You're taking your main supply voltage down and trying to run from a
storage cap, but still have a back-up battery? Why? I'm sorry, but the 
logic of this totally eludes me. Post a schematic of the PSU at least.

>> The 2.7 critical level is only associated with
Flash programming, 
>> and high clock rates (> 5MHz). The MSP does not brown out at 2.6V, 
>> it will operate very reliably down to 1.8V with all peripherals 
>> running.

What I meant by the above statement is that provided your clock is less
than 5MHz the MSP430 is guaranteed to operate down to 1.8V, except for
flashing. Now the little graphs do seem to differ very slightly on the
maximum at 1.8V. The latest shows this as just 4.15MHz, I have an older
one around which I believe shows 5MHz. However, no matter what frequency
you run the core at the flash will not program reliably below 2.7V

> 
> 
> Not with the MSP430F149 REV L and the UARTS. I've tesed this with a 
> 16 MHz quartz (AT, HC 49/4H, 50 ppm, 7 pF) which i'm using for 
> overclocking PCs successfully and with that quarzt the MSP430 only 
> produces bullshit; communication over RS232 and SPI does not work. 
> With a oscilloscope i can see that the 16 MHz are stable but the MSP 
> does not work properly.  I've tried variations like no caps at the 
> quartz but no change even without communication to MMC/SDC or EEPROM 
> and, of course, without self-flashing.

Okay, after this very long thread you have only just mentioned that you 
are overclocking the beast. Have you thought to throttle it back to 
within the Ti ratings. Yes, I know, i talk about overclocking ALL the 
time, and do it regularly.

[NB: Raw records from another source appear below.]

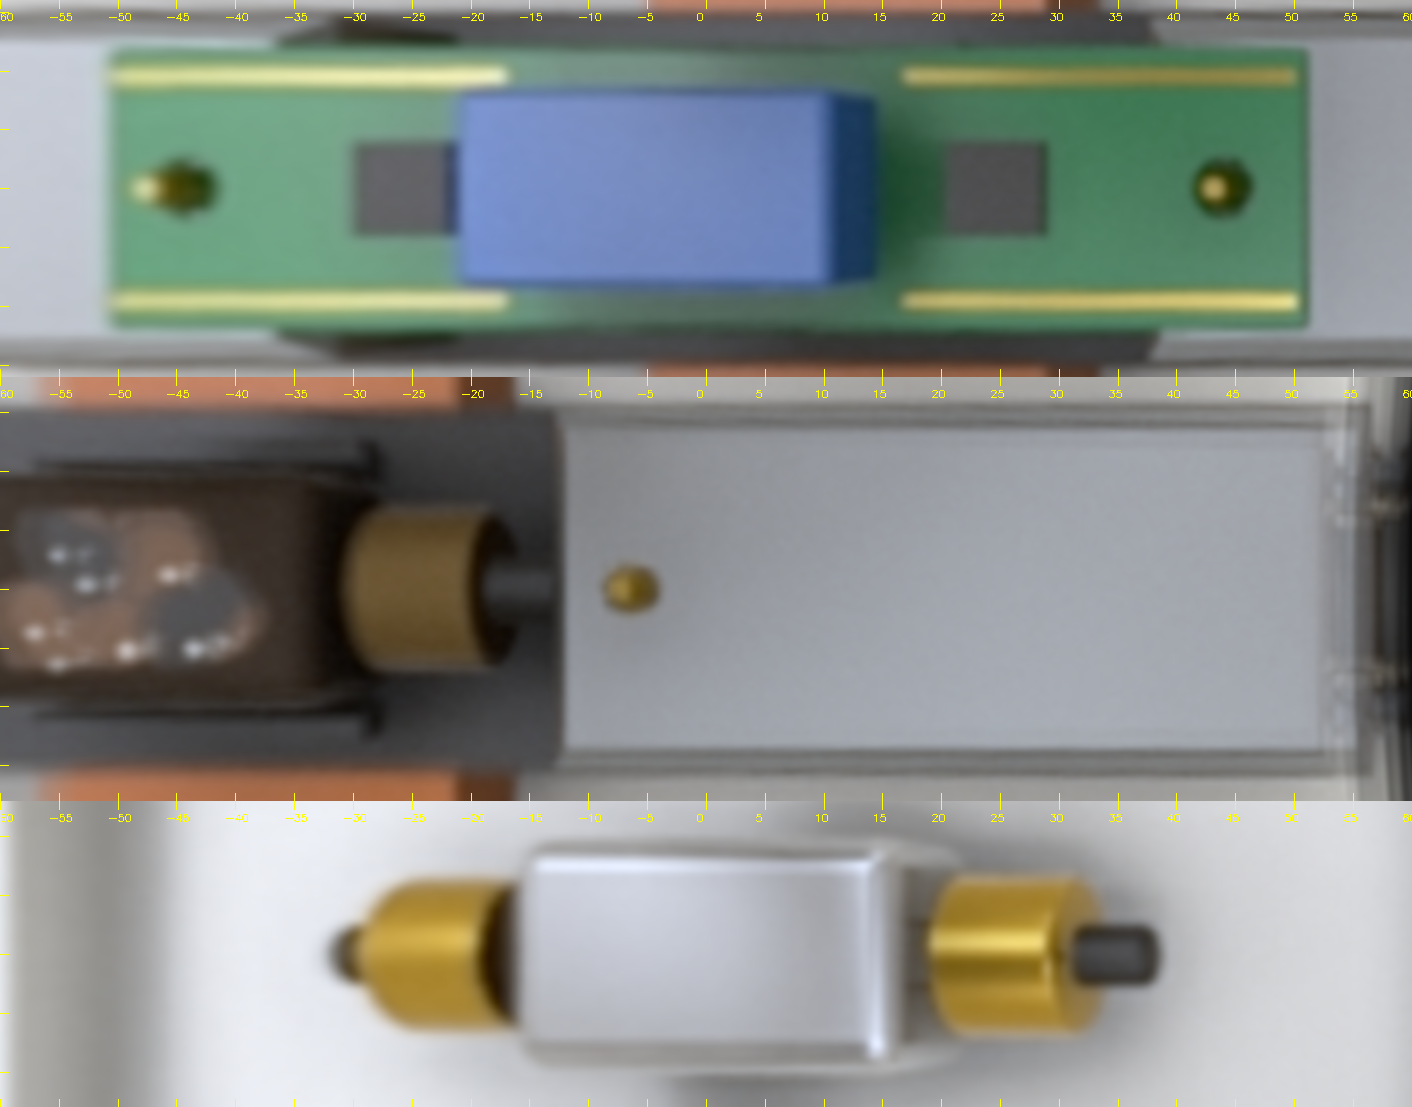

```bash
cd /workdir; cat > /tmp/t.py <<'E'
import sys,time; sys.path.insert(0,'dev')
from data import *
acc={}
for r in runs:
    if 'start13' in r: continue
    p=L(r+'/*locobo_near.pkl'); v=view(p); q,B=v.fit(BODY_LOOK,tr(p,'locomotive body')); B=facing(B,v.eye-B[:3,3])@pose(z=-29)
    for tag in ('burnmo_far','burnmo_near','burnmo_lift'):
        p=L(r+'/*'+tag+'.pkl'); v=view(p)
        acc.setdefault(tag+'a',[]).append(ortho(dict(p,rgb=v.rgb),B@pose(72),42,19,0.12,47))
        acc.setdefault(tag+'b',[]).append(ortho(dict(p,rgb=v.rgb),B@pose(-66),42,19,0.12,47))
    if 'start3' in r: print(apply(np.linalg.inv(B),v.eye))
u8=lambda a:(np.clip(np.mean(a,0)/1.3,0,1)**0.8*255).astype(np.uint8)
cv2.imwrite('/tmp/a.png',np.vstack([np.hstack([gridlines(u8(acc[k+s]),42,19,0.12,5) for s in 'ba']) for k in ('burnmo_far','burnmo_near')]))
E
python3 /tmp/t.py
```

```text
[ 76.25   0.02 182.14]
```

That doesn't guarantee it'll work for you. 
There are so many pitfalls with overclocking a chip, that unless you 
really understand them it is doomed to failure. You can't simply jusy 
replace the 4MHz crystal with a 16MHz one.

For a start I overclock for a single reason, I need to crunch a lot of 
data, ie I need the CPU to run faster. There are many peripherals on the 
MSP430 that already require a divided clock, there is absolutely no 
sense, and nothing to be gained from overclocking these. These include 
the Flash, and ADC12. In general the things I overclock are timer 
captures, to give me better timing resolution, and the CPU, because my 
code typically is executing DSP like functions, ie many filters in real 
time.

>> I have run MSP430's with SCI/SPI at
voltages down to and even 
>> slightly below 1.8V, with no problems. I've run down to 2.4V at 
>> 16MHz in a freezer, and in an oven at the same temperatures,

Yes but, if the communications had failed I wouldn't start looking for a 
core fault, I'd back the clocks off, assuming that the thing I"d done 
out of spec was the cause of the problem.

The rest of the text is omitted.